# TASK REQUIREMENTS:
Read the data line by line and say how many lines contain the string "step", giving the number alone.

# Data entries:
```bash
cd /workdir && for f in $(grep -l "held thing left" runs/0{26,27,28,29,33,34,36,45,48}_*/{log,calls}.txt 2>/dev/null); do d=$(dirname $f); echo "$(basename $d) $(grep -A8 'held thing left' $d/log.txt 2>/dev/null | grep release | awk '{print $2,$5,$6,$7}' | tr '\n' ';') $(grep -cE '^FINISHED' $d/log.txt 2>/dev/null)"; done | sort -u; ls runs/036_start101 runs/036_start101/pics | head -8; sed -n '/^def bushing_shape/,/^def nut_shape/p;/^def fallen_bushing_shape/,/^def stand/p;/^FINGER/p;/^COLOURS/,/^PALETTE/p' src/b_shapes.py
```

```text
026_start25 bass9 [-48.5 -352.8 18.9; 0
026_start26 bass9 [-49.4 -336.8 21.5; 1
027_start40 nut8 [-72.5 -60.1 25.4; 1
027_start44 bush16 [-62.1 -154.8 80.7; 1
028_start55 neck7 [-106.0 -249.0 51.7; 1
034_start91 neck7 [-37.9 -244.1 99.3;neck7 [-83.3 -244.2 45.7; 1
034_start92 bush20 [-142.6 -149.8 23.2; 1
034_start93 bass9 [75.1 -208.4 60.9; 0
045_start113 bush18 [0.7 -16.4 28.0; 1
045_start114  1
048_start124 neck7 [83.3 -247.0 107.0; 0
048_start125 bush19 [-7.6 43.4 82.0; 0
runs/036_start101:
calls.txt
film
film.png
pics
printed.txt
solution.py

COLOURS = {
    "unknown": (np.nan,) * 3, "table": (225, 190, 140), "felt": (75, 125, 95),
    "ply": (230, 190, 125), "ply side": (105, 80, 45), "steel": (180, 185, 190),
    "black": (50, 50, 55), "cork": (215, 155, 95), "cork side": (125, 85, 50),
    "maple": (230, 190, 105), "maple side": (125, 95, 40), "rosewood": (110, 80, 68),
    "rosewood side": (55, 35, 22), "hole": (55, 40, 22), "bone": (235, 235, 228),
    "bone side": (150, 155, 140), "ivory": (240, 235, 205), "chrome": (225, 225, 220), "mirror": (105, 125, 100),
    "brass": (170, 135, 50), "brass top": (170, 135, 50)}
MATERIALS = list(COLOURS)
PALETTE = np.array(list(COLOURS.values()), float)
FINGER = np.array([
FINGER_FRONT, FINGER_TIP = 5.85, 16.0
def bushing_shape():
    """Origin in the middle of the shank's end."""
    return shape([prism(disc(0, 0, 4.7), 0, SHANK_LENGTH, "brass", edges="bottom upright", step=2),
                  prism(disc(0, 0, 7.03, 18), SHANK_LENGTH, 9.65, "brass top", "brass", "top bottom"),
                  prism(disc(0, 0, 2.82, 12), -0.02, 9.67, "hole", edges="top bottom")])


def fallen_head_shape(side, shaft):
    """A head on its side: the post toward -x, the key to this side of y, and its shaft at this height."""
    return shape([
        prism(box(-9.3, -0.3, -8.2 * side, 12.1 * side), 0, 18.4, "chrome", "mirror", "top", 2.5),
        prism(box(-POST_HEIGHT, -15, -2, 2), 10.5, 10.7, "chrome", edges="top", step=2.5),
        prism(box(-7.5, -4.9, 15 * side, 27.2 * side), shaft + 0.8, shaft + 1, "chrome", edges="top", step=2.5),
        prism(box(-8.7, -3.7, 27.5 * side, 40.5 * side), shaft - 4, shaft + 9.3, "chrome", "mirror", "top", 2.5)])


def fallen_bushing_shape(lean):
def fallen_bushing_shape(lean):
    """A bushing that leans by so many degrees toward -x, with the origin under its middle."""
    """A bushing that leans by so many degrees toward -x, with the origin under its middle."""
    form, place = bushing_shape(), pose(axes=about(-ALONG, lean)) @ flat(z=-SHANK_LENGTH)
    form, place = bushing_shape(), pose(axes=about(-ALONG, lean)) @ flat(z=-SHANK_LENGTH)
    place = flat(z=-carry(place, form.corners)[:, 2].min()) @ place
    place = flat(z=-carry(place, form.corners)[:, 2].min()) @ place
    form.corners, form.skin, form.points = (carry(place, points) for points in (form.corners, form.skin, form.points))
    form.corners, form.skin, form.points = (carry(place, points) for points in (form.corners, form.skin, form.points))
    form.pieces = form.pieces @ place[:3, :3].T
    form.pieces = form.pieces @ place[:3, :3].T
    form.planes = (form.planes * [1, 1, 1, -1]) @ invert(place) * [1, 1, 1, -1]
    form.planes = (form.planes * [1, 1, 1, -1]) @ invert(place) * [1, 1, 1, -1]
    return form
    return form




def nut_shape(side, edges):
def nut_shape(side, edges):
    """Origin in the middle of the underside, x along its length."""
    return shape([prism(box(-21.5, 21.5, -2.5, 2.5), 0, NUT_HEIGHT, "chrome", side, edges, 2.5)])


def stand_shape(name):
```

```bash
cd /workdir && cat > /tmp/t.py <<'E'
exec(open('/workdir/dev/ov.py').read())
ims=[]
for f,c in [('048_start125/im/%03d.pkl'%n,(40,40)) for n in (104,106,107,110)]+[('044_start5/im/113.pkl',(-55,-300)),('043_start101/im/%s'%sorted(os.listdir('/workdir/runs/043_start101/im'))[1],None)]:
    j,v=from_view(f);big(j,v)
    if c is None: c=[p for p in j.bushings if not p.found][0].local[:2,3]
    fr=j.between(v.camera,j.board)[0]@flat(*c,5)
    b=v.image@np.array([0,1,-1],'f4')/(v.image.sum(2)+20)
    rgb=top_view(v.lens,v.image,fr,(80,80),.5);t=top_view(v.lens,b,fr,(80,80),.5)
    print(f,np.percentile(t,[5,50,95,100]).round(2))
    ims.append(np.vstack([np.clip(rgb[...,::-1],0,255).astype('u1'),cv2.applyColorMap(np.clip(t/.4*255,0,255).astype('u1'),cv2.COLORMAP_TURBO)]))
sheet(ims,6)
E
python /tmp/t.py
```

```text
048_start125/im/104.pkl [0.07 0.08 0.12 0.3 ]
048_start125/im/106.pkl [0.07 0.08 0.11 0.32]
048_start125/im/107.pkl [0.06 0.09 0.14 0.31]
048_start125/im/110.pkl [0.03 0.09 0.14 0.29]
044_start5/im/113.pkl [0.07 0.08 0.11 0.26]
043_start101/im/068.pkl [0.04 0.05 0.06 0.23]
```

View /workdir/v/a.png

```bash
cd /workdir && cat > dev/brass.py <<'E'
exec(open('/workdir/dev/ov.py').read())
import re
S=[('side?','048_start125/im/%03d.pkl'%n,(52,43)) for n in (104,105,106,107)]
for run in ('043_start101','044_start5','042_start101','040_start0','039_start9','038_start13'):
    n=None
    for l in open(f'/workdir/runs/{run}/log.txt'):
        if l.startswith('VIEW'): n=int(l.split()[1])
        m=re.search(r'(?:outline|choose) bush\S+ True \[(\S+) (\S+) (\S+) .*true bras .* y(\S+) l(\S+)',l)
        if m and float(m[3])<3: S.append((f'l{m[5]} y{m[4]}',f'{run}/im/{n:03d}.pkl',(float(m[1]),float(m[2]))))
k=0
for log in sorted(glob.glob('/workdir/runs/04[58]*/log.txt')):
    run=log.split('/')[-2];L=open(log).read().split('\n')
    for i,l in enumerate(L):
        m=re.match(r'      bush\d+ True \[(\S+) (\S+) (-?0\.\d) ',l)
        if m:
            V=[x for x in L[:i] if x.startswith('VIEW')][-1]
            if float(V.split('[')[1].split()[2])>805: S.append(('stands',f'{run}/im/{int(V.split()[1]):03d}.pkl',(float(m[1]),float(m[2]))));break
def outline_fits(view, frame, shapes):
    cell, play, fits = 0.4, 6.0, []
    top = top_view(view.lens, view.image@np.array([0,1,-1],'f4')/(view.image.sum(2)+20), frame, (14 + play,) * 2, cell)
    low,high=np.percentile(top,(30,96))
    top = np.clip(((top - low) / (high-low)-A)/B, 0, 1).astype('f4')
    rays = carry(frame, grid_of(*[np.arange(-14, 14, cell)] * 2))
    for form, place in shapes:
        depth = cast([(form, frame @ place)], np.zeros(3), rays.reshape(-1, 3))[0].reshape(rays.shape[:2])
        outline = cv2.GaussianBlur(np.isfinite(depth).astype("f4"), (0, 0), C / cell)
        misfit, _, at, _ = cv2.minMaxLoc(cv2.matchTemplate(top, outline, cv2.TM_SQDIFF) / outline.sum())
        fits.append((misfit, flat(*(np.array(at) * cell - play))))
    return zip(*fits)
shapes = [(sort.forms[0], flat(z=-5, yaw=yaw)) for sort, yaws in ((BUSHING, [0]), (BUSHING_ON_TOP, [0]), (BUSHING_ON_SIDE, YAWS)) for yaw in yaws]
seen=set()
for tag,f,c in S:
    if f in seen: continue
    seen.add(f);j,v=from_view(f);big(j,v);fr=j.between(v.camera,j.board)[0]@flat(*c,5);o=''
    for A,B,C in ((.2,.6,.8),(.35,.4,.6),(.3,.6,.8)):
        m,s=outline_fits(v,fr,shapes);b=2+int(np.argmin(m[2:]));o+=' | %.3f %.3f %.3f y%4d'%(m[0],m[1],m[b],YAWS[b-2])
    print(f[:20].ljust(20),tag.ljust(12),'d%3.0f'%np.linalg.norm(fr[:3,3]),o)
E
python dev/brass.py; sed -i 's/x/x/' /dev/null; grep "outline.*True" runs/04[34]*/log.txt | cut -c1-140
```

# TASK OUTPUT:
3